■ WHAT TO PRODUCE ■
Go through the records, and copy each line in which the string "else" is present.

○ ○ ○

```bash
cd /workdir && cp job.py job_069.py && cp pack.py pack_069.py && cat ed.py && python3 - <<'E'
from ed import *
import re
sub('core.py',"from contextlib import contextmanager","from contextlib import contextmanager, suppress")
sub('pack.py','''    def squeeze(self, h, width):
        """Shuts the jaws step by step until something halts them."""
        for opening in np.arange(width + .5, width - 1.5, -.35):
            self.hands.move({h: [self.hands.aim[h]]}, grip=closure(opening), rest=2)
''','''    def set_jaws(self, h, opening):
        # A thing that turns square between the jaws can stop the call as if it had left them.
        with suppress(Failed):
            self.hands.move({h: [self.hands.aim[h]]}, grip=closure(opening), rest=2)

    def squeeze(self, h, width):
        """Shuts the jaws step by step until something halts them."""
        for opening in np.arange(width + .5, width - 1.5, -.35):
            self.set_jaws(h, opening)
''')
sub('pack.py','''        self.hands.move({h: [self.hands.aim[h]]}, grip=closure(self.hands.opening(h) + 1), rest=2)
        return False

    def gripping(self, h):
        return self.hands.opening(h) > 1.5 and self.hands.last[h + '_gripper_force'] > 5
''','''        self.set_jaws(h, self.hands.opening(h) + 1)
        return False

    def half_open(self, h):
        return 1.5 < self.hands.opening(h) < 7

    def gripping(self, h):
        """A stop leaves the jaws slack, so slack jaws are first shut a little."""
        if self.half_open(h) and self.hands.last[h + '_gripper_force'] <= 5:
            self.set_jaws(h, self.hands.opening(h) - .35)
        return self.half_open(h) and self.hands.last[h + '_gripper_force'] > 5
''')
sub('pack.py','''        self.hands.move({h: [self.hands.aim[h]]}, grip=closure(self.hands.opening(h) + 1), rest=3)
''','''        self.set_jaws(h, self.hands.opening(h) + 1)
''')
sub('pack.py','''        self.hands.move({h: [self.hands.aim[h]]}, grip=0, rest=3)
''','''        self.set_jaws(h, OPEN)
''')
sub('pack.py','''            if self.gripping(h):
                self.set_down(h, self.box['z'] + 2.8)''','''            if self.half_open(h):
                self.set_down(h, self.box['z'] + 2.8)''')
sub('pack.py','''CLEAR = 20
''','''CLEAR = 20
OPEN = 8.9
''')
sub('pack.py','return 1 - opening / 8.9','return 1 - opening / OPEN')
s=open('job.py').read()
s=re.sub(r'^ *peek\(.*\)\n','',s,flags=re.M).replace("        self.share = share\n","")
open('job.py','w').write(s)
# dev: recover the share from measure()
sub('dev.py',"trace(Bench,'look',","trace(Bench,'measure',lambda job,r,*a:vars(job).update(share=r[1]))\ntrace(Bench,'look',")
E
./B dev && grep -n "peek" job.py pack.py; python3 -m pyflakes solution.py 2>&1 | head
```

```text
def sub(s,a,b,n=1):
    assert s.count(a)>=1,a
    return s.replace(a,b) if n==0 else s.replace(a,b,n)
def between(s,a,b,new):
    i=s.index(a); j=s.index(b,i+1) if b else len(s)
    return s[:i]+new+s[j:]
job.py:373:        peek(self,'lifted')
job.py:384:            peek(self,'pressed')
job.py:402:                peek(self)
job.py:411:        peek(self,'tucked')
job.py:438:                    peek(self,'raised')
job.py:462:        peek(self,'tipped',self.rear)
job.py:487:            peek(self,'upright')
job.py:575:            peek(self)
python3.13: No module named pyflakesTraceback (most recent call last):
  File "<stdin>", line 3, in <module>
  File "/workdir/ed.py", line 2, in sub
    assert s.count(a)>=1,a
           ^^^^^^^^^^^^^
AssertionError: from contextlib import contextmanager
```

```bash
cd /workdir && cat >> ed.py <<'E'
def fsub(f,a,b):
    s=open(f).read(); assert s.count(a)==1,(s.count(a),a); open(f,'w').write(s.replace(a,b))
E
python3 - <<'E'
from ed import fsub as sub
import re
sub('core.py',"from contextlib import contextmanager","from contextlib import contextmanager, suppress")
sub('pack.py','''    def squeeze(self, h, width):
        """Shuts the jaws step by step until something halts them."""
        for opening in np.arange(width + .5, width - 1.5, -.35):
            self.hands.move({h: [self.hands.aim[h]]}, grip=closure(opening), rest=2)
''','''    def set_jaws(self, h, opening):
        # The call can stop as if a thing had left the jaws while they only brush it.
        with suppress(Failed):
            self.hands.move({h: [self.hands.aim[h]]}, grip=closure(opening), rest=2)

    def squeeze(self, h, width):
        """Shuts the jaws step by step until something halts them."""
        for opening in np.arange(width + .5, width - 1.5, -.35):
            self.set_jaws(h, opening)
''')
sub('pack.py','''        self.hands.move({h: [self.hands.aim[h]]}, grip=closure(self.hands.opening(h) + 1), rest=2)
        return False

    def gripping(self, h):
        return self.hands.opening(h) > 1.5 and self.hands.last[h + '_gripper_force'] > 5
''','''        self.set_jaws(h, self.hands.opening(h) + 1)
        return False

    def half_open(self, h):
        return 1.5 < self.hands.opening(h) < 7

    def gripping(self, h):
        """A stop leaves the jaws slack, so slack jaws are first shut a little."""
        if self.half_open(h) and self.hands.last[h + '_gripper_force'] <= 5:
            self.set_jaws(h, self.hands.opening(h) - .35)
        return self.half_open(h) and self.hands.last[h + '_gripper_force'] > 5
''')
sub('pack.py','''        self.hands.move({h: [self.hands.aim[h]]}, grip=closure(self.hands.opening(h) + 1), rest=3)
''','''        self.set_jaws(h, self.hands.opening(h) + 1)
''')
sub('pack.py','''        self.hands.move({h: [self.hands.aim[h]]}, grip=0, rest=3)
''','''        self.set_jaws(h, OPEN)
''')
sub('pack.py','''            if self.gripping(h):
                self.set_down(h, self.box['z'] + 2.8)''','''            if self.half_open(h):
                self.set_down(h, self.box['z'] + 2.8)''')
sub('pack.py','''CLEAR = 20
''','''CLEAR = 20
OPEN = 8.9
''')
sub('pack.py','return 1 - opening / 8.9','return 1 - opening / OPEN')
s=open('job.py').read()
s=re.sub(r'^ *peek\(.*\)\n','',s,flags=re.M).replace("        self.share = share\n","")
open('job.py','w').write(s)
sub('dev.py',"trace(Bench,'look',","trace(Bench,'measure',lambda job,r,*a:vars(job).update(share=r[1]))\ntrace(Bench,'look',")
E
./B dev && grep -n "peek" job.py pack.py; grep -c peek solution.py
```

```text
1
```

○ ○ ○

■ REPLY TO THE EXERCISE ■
    return s.replace(a,b) if n==0 else s.replace(a,b,n)
    i=s.index(a); j=s.index(b,i+1) if b else len(s)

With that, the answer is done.